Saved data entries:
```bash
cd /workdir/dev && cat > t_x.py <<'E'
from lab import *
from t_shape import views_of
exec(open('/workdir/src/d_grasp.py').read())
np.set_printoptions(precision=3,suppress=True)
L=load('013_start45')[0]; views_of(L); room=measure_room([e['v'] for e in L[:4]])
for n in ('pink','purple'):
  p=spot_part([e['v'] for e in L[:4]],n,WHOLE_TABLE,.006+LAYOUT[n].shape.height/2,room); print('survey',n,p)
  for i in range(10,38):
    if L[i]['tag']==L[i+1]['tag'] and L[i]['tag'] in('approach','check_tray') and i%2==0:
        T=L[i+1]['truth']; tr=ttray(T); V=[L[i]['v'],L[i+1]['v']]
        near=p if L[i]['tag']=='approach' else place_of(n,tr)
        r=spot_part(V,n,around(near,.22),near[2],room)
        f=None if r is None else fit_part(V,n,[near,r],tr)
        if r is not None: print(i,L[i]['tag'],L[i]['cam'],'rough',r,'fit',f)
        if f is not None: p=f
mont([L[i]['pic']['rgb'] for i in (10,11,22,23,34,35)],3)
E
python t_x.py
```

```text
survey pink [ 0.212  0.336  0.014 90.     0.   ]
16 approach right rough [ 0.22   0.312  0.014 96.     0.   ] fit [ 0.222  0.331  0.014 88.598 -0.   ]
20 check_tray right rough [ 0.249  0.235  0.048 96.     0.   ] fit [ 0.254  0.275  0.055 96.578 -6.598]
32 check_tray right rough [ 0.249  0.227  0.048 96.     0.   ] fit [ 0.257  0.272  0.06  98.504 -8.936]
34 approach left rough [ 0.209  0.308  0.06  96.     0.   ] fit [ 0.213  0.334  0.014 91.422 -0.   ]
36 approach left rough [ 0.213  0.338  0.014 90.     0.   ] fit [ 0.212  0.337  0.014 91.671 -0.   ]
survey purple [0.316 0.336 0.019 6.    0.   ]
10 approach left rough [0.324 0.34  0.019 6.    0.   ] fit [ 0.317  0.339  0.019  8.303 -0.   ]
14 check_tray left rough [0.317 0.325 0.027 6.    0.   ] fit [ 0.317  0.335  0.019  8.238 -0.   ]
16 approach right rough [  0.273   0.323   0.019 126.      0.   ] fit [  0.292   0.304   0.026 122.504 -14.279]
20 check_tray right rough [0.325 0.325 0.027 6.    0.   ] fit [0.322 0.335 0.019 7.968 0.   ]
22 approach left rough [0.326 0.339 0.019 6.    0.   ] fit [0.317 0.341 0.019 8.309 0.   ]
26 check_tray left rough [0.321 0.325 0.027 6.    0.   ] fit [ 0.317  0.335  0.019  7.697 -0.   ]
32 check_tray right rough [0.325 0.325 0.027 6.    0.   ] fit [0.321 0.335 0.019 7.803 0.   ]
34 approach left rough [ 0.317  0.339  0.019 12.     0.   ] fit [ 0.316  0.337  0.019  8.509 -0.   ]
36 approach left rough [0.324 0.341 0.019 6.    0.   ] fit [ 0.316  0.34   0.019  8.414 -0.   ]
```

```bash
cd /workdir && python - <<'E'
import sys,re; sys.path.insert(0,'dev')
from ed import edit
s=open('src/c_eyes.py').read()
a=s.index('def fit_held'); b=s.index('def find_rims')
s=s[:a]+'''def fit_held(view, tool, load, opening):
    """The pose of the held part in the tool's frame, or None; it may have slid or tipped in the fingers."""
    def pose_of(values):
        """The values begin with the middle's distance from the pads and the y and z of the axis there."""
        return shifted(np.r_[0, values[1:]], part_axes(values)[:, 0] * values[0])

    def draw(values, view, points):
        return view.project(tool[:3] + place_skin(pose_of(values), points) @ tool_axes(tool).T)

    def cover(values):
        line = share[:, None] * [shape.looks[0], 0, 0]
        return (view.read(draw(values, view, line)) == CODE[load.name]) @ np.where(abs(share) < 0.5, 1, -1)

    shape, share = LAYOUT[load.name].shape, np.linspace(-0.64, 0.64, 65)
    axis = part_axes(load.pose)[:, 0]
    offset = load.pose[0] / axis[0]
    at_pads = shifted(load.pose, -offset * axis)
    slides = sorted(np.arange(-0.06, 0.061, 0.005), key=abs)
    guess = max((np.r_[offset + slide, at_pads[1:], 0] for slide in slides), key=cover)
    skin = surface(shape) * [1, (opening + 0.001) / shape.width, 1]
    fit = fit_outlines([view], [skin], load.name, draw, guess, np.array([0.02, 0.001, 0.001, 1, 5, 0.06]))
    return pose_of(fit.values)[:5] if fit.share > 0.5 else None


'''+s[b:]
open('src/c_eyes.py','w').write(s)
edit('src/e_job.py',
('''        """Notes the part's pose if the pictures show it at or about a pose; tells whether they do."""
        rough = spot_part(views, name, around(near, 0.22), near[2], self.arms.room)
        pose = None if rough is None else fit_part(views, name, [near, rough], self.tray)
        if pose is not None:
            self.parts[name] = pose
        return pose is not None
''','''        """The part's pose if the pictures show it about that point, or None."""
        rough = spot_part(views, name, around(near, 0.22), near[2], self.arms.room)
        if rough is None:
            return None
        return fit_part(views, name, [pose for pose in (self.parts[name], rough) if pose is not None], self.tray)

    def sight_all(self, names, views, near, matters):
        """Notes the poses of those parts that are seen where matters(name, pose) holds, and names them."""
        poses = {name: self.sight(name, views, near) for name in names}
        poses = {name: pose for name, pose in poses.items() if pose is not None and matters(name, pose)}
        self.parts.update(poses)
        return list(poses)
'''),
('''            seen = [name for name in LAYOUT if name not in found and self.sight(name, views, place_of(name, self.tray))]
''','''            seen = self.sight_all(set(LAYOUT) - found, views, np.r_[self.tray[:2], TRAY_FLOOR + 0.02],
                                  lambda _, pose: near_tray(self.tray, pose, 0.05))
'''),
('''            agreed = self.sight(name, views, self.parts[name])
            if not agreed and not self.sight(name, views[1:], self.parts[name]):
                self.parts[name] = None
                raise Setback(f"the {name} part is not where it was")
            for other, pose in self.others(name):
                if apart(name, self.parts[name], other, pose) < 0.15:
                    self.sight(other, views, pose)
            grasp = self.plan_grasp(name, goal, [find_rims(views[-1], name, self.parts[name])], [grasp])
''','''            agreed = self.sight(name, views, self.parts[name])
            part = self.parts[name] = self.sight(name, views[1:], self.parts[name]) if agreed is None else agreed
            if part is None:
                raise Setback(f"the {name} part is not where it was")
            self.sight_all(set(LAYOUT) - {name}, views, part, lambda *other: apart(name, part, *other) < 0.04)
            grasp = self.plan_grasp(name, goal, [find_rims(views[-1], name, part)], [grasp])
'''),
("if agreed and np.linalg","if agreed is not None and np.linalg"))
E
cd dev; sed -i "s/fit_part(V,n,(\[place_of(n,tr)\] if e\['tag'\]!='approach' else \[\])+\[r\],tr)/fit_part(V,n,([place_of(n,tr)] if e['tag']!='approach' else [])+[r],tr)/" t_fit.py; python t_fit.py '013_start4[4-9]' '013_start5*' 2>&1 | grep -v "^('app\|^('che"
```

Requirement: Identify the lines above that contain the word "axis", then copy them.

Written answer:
        """The values begin with the middle's distance from the pads and the y and z of the axis there."""
    axis = part_axes(load.pose)[:, 0]
    offset = load.pose[0] / axis[0]
    at_pads = shifted(load.pose, -offset * axis)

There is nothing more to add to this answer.